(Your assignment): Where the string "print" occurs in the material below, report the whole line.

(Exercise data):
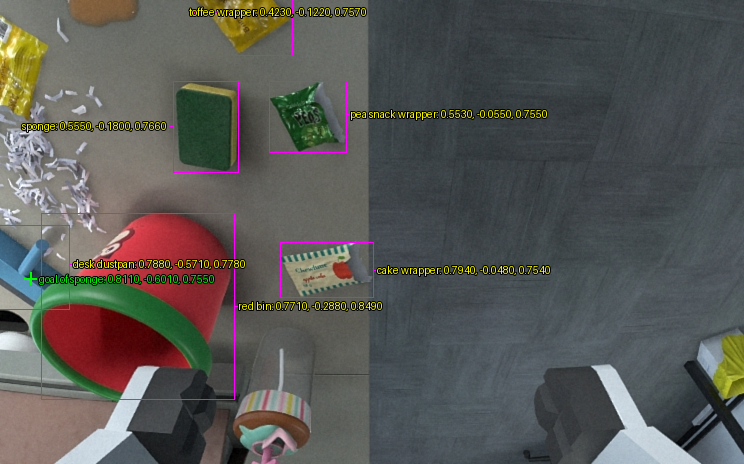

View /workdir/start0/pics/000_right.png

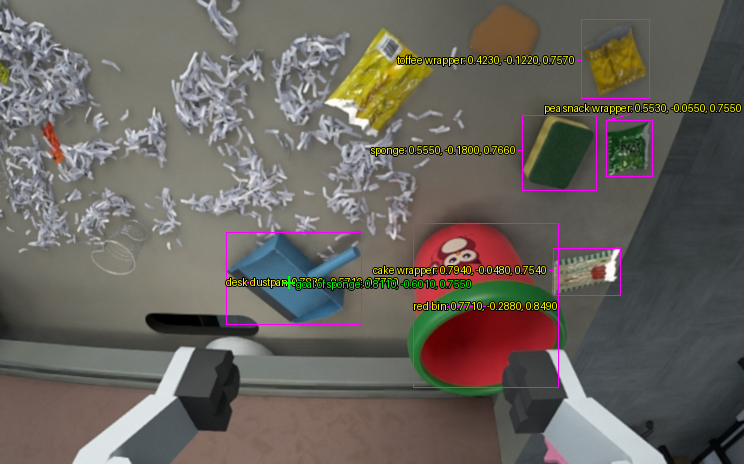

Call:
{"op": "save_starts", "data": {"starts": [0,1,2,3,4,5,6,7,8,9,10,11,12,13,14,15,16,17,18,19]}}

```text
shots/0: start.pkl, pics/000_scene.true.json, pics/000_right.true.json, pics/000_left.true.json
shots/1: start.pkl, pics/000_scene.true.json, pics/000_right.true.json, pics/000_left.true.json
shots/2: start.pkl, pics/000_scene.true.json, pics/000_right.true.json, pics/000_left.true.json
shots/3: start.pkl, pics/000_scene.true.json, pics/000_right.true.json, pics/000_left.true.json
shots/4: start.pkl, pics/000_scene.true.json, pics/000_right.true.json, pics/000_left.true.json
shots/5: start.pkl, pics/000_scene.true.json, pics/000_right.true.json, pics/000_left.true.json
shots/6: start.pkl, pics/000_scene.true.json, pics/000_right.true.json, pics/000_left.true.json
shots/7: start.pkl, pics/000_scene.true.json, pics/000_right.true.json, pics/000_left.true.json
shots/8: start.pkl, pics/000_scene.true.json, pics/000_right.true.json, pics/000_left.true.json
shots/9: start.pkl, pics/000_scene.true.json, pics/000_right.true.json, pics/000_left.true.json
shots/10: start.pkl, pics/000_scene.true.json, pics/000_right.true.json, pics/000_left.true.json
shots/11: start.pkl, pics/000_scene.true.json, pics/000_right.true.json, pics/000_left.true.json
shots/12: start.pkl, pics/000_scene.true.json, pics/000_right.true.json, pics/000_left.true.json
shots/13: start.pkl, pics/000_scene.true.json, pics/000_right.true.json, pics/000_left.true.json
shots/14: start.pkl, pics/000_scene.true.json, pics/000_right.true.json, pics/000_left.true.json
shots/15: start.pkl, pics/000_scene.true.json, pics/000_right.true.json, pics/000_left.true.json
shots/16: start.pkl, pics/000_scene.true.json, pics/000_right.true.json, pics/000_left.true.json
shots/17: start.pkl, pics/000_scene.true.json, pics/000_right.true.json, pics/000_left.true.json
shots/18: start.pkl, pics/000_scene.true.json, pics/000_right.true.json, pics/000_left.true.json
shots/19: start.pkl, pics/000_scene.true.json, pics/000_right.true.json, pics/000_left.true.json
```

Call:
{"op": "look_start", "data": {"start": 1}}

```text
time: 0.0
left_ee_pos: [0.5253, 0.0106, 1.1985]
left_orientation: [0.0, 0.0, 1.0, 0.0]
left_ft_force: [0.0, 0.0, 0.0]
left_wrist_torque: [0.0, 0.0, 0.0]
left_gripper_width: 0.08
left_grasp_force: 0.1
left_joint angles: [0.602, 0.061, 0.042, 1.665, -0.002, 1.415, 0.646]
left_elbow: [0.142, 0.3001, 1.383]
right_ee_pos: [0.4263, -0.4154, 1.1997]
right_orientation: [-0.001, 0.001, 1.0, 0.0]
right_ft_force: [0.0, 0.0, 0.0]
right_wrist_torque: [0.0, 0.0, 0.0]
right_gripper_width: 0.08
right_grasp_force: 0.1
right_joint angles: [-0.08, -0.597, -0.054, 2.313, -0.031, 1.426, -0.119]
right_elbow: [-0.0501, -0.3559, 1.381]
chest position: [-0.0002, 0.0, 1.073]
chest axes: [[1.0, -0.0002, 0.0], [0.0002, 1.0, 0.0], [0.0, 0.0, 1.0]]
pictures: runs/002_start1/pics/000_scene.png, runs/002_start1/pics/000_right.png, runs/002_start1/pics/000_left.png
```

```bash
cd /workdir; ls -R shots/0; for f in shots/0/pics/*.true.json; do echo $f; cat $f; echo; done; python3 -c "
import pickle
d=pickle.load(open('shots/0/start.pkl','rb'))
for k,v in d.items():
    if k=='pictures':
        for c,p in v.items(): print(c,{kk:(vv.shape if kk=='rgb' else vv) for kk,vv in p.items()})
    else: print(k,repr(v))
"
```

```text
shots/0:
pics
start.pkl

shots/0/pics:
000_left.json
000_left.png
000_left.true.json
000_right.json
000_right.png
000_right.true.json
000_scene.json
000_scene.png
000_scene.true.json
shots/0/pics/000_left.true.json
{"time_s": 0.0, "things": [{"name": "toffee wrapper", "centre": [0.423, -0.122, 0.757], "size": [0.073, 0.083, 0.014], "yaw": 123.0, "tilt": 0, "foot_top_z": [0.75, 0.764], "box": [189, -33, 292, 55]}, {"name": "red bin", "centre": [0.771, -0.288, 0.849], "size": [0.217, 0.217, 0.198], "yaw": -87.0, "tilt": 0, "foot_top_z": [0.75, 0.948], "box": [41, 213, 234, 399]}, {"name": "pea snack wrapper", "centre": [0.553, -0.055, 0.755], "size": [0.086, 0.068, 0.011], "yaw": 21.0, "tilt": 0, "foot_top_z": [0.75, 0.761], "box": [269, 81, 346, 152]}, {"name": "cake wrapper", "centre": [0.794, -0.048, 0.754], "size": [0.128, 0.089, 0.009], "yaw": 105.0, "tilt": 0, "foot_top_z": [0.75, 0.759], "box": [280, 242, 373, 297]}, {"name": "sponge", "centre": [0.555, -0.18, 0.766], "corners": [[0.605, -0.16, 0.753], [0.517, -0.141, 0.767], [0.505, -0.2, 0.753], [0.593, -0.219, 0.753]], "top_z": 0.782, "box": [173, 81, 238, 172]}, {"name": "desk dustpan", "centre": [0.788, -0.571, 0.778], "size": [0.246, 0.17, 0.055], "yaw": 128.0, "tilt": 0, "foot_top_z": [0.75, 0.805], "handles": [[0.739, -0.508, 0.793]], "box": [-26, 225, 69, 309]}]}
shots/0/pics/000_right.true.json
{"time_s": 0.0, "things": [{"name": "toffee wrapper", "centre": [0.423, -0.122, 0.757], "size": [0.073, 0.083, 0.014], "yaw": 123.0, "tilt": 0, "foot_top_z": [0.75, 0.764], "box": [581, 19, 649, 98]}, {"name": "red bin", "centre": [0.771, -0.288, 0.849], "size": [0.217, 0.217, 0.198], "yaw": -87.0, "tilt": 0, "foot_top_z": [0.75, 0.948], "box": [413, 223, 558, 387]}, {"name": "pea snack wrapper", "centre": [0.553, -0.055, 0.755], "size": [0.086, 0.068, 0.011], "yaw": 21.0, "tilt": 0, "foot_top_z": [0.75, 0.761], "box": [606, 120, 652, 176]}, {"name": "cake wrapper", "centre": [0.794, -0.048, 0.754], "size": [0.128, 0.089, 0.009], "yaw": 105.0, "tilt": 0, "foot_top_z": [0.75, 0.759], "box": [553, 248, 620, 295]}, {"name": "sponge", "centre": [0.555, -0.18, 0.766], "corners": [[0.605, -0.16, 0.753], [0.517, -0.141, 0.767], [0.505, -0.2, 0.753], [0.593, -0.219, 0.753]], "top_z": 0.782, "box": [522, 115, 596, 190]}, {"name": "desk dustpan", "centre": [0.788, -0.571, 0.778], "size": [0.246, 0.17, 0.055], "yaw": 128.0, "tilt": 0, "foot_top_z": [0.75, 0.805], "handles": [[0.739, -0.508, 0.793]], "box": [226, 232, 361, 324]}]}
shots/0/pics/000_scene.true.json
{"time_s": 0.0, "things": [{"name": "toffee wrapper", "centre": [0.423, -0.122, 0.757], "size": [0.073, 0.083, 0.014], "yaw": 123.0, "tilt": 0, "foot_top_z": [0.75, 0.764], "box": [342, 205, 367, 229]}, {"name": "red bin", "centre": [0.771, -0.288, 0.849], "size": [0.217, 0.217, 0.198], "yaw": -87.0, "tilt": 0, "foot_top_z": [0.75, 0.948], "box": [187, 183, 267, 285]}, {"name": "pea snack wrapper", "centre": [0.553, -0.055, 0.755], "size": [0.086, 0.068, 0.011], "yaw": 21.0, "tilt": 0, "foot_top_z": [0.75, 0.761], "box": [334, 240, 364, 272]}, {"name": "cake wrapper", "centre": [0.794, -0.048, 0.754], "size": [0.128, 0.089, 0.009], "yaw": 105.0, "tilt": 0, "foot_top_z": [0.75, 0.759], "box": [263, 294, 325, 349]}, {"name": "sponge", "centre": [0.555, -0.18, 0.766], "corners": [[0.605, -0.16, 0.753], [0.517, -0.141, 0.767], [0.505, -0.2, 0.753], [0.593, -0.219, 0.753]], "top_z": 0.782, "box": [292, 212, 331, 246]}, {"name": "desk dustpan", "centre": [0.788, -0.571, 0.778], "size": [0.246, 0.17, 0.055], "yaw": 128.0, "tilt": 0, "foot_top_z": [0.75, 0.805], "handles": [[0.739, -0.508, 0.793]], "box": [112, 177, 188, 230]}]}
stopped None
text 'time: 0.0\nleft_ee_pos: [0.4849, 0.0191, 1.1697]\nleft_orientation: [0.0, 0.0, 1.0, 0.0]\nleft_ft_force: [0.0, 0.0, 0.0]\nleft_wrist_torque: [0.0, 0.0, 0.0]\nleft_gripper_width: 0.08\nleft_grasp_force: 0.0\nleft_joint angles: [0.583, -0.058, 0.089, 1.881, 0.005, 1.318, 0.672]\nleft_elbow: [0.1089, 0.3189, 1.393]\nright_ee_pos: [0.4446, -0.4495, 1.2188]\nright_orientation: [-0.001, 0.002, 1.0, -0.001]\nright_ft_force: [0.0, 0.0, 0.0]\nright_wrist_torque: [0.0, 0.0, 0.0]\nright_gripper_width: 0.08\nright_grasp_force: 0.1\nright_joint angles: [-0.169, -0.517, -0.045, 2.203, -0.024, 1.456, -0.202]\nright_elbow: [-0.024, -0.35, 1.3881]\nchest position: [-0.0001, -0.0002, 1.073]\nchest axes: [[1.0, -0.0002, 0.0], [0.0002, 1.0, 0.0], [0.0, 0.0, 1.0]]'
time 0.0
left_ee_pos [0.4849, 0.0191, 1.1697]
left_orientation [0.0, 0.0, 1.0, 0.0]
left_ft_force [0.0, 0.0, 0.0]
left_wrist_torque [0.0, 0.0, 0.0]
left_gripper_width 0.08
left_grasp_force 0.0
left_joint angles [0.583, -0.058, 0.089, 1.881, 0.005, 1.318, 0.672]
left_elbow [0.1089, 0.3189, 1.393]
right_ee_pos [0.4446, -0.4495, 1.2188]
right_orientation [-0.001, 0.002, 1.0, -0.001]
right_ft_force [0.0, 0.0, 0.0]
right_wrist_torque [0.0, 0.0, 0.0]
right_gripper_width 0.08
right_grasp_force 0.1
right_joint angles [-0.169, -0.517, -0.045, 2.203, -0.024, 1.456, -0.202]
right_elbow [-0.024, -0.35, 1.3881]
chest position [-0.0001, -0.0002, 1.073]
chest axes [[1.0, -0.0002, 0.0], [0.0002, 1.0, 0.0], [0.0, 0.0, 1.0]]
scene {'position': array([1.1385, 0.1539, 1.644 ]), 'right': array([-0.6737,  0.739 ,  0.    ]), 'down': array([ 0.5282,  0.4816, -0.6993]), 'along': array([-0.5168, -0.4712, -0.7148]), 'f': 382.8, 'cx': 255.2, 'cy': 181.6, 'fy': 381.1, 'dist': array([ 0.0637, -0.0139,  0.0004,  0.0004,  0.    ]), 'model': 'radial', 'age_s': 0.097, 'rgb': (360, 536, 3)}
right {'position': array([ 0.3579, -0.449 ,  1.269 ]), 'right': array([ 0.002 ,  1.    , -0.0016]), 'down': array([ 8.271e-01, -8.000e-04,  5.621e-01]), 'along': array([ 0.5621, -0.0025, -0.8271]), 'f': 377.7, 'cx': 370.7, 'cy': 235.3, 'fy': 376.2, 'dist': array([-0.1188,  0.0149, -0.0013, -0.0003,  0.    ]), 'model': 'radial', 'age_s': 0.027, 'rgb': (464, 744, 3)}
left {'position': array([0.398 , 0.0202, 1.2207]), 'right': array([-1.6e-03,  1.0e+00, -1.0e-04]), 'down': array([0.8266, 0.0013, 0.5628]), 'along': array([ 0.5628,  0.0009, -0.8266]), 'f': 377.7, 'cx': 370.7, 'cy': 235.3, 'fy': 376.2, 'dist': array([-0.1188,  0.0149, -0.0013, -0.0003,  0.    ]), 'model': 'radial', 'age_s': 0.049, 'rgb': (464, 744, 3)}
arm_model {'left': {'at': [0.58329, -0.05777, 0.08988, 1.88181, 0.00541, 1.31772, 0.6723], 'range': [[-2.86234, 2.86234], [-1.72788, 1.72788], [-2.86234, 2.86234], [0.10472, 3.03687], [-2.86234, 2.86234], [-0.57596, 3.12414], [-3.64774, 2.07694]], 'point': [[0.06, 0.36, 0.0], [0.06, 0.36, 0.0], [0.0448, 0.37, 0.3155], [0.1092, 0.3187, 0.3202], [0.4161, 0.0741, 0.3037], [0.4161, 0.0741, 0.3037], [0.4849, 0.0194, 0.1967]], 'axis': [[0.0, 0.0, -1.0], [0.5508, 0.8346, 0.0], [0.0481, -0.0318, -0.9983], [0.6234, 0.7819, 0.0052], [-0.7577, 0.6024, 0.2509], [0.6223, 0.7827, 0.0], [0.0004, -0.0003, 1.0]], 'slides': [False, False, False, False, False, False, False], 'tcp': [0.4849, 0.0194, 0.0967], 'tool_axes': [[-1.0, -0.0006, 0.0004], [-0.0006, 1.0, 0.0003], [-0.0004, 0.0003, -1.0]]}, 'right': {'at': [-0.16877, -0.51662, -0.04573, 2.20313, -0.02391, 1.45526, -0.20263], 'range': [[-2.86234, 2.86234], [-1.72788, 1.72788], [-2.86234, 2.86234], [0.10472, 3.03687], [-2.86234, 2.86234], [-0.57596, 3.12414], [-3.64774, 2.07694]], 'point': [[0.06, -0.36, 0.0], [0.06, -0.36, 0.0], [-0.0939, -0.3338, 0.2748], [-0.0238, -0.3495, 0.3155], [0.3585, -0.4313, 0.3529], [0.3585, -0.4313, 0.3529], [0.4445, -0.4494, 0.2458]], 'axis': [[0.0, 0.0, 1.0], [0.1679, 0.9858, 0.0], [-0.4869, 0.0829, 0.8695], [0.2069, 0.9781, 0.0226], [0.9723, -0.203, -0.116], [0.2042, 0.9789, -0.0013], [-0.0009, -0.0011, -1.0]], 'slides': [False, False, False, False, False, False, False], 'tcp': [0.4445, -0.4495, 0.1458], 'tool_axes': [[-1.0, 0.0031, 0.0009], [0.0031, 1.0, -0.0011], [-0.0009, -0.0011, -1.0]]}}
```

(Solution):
        for c,p in v.items(): print(c,{kk:(vv.shape if kk=='rgb' else vv) for kk,vv in p.items()})
    else: print(k,repr(v))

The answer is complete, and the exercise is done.